The income thresholds and the special rule that overrides them
Two threshold rules matter here, and the second one surprises people:
- Basic filing threshold. Normally you must file if your total income exceeds the basic exemption limit. But gaming winnings taxed at the special 115BBJ rate are part of total income, and even a person whose only income is gaming winnings can be pushed over the line — there is no basic-exemption shelter for the gaming portion. A student with ₹0 salary and ₹40,000 of net winnings owes 30% on the ₹40,000 and should file.
- The Rule 12BA TDS trigger. Separately, Rule 12BA makes filing compulsory if your aggregate TDS/TCS in the year exceeds ₹25,000, regardless of your income level (CAalley summary). So a player whose gaming TDS alone crossed ₹25,000 — which happens at roughly ₹83,000 of net winnings — must file even if their total income is otherwise below the exemption limit. The deduction you suffered can itself be the thing that forces the return.
The honest summary on “must I file”
If you had online gaming winnings in FY 2025-26, the safe and almost-always-correct answer is yes, file. You file to claim the TDS credit, to avoid the AIS-mismatch notice, and frequently because Rule 12BA or the no-exemption rule makes it mandatory anyway. The only realistic “no” is a tiny win where no TDS was deducted, no AIS entry exists, and your total income is genuinely below the exemption limit — and even then, filing costs you nothing and forecloses a notice.

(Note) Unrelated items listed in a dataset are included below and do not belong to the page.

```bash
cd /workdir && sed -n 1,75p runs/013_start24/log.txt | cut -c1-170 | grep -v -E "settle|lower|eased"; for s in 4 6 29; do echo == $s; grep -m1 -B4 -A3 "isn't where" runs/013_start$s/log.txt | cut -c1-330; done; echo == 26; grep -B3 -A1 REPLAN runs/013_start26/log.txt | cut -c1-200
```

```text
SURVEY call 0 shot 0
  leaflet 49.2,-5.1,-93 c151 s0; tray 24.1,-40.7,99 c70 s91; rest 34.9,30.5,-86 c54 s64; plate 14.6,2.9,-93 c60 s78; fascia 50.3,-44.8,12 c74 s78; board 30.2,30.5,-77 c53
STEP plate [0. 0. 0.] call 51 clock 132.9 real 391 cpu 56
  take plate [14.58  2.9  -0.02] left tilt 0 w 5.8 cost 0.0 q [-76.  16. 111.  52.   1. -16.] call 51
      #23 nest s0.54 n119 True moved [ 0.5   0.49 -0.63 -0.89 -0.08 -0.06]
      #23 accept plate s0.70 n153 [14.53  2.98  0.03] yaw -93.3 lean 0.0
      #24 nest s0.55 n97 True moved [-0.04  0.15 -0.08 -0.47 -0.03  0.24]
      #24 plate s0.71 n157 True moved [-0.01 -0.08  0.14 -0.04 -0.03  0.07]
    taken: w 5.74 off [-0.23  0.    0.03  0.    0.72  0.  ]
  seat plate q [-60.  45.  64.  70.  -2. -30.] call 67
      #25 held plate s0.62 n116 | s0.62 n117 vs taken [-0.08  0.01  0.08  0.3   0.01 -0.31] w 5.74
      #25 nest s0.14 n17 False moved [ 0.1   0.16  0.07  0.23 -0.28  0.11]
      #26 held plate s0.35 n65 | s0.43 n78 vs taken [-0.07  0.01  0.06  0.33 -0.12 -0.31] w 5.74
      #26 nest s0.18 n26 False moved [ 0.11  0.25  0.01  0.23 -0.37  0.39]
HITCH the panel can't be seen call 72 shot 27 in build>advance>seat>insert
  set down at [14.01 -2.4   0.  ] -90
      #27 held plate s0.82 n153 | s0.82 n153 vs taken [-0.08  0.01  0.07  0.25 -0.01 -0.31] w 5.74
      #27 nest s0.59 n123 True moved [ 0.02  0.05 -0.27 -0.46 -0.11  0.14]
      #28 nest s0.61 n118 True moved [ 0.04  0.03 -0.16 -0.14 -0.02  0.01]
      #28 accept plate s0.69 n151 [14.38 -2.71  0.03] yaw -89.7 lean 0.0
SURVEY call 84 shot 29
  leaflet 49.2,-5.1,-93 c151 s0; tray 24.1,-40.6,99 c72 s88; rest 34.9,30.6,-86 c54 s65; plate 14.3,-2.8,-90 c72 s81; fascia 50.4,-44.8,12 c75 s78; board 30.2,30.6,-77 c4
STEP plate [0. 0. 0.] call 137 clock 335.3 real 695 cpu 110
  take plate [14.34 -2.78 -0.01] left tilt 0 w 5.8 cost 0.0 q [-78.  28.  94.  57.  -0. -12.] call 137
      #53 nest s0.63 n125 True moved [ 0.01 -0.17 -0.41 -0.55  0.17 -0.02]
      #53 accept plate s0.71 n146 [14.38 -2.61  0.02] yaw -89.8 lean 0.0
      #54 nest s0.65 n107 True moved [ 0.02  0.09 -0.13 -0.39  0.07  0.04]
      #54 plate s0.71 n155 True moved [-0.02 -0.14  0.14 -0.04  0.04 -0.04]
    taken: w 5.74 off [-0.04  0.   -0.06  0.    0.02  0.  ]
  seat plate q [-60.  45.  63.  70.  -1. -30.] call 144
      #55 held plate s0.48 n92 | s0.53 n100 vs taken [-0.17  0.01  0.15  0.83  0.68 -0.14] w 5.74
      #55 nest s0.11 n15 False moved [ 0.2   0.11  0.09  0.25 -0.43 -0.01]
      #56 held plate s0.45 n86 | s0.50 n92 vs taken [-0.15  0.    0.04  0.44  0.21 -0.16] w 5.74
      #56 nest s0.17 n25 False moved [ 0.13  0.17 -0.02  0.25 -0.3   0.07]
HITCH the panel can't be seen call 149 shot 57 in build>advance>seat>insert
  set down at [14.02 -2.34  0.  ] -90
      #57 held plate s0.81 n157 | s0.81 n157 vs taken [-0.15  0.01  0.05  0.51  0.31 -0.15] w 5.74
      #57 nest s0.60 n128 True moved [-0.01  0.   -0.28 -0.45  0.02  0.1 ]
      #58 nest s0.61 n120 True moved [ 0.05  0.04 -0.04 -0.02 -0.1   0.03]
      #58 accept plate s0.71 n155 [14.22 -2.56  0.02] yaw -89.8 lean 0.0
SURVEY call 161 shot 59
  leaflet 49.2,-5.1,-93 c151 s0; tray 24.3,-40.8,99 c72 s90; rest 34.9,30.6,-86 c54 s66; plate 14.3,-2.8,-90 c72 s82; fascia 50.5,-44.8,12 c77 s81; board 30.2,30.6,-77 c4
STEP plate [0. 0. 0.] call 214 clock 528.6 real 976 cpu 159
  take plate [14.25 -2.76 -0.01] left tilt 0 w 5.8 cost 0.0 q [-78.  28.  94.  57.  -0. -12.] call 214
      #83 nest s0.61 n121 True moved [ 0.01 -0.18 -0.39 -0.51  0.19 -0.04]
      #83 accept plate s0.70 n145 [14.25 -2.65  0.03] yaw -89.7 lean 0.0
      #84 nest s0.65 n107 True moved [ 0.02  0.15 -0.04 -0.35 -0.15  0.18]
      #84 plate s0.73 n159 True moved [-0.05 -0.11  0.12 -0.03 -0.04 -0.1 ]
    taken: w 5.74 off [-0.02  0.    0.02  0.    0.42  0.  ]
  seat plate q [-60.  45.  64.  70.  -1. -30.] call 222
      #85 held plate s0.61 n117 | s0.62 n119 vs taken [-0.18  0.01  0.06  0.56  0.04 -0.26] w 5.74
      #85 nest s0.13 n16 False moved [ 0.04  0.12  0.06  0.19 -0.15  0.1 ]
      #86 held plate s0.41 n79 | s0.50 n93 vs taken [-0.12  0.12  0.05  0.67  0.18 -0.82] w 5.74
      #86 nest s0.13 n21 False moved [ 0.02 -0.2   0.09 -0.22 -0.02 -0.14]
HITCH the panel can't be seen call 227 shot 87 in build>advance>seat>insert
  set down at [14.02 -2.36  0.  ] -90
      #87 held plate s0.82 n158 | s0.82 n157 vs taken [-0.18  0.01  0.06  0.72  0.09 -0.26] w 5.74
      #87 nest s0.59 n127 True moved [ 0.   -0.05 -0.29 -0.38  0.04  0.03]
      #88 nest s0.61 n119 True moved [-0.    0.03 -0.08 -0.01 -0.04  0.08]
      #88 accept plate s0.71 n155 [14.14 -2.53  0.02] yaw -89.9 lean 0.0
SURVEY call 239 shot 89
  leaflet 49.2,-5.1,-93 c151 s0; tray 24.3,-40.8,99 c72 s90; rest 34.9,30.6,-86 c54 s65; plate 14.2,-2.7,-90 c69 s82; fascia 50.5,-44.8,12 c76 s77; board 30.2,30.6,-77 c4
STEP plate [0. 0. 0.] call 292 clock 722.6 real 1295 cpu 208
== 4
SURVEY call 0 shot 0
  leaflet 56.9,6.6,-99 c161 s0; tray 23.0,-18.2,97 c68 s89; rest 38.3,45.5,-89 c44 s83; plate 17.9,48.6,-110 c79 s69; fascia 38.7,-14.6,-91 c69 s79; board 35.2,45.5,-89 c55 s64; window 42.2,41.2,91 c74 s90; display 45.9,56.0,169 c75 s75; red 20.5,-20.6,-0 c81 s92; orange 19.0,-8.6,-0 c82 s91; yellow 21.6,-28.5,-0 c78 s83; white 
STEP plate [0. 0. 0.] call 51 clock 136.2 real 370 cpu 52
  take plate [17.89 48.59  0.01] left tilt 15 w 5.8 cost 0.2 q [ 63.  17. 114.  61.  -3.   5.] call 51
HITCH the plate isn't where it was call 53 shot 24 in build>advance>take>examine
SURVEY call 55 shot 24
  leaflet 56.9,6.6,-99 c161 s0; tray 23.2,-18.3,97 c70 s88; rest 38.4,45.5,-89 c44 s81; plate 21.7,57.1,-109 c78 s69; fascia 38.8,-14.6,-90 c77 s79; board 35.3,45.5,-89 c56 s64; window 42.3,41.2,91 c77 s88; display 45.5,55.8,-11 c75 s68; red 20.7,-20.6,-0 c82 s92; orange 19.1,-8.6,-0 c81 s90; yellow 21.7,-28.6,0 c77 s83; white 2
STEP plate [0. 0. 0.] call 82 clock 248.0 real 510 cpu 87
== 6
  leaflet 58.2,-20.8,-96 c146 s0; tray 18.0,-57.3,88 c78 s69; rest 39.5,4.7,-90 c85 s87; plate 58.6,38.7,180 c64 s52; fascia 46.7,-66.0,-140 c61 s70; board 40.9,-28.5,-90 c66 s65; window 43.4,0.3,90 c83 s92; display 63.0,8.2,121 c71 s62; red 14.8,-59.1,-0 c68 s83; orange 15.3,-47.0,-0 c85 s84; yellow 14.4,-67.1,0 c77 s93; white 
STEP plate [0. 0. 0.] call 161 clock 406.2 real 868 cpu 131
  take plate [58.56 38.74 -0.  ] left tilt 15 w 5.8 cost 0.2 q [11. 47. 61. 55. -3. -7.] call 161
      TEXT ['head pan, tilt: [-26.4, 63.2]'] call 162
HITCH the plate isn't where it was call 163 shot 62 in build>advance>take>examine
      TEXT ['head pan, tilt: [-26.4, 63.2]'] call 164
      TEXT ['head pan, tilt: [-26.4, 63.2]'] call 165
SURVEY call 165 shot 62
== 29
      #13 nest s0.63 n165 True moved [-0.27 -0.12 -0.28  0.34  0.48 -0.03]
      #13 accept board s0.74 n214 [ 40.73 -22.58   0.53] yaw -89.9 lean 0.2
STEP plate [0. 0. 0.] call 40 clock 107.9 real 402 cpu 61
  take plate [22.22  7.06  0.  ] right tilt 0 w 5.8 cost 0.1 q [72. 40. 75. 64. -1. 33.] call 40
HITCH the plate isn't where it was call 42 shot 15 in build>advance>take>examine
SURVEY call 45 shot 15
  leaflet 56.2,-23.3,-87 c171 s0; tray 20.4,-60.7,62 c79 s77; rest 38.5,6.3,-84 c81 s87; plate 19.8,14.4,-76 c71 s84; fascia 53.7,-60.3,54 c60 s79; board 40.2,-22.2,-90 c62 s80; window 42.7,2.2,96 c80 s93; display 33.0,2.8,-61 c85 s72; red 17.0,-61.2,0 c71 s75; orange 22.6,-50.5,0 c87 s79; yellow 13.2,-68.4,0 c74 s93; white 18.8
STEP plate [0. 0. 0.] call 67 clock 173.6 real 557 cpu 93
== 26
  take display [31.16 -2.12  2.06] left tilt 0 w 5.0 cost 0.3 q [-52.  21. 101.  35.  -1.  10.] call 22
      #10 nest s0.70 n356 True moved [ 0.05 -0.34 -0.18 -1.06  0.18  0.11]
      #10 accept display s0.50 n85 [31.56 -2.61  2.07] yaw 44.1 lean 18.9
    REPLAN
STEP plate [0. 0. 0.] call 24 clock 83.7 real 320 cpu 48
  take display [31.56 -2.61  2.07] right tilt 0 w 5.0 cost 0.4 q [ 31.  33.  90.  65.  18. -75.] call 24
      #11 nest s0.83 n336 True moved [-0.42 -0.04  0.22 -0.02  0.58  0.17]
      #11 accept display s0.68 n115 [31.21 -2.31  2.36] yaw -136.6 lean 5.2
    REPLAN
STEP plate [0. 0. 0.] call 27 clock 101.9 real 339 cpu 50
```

Step 3 in one line: file. TDS deducted ≠ tax done; the credit and any refund only come through a return. Gaming winnings get no basic-exemption shelter, and Rule 12BA makes filing mandatory once your aggregate TDS/TCS exceeds ₹25,000 — which gaming TDS alone can breach at around ₹83,000 of net winnings.
Step 4 — Pick the right ITR form (never ITR-1)
The form you use depends on the rest of your income, not on the gaming income itself. But the gaming income does one thing decisively: it knocks out ITR-1.
ITR-2 — the form most players use
Use ITR-2 if you are salaried, a pensioner, or have capital gains, and your only “other” income is winnings — that is, you have no business or professional income (G2G News). This is the form the typical gaming player files. ITR-2 has the Schedule OS with the dedicated Section 115BBJ line and the Schedule TDS2 you need to claim the 194BA credit, so everything in this guide maps onto it.
ITR-3 — if you have business income
Use ITR-3 if you have business or professional income alongside (or instead of) gaming winnings — for example, you’re self-employed, run a shop, or have professional receipts. ITR-3 carries the same Schedule OS and Schedule TDS2, so the gaming-specific steps are identical; you just attach them to a business return. Note that for the ordinary player, gaming winnings are Income from Other Sources, not business income — you only use ITR-3 because of your other activity, not because gaming made you a “business.”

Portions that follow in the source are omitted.